Langford dropped down and won the World Colored middleweight title, this in August of 1907 with a decision win over Larry Temple, before he again moved up to fight the heavyweights. Sam won the Colored heavyweight title, for the first of many times, in July of 1909, this with a win over Klondike Haynes. Many of the heavyweights Langford fought during this part of his career all said the same thing: namely how Sam was the hardest hitter they ever met. One other fighter Langford was anxious to fight a second time was middleweight ruler Ketchel. The two boxed a six-rounder in April of 1910, with Langford winning easily, even “carrying” Ketchel in the opinion of some reports of the day. Langford never got a shot at Ketchel’s crown, however, as Stanley was murdered in October of 1910. Langford instead engaged in many more heavyweight bouts.

Wars with the likes of Battling Jim Johnson, Jennette, McVea and especially Wills took a lot out of Langford. And the pay wasn’t great, for either fighter.

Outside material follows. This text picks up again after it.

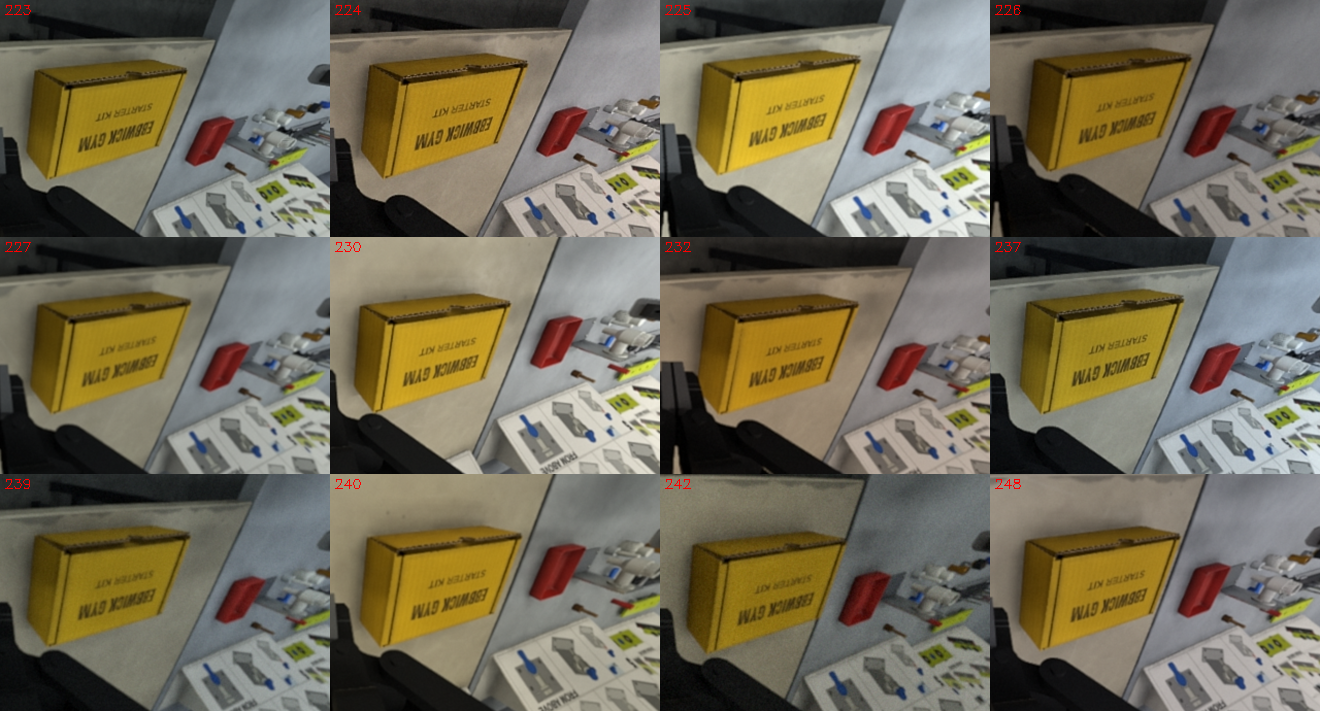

Langford’s brutal schedule (25 fights in 1920 alone) cost him dearly. As adept as he was at making the other fella miss, Langford did take punches, and his eyesight suffered. By 1922, Langford was blind in his left eye, and he reportedly lost vision in his right eye in his battle with Flowers. The result? Langford, astonishingly, knocked Flowers flat in round two that night of June 5; his right hand somehow landing flush on its target!

Fighting on, simply because he was flat broke, Langford, who would be treated like a king of kings were he living and fighting today, engaged in over 30 more fights, his eyesight ever deteriorating. Somehow, Sam won most of these fights, being KO’d just three times, including in his final fight, this on August 2, 1925. Sam was 43 years old and he had fought (as close as anyone can compile, the figure certain to be higher) no less than 313 times.

Langford’s final years were nothing short of tragic. Blind, penniless and forgotten by too many, Sam was, in 1944, located in Harlem by writer Al Laney. Laney set up fundraisers for the great man who he had found living alone in a darkened, squalid room. It was terrible that Langford met such a fate, yet Sam himself never once felt sorry for himself; nor did he ever stop smiling. He died in a Cambridge, Massachusetts nursing home, this at age 72.

Sam Langford is in a class ALL by himself.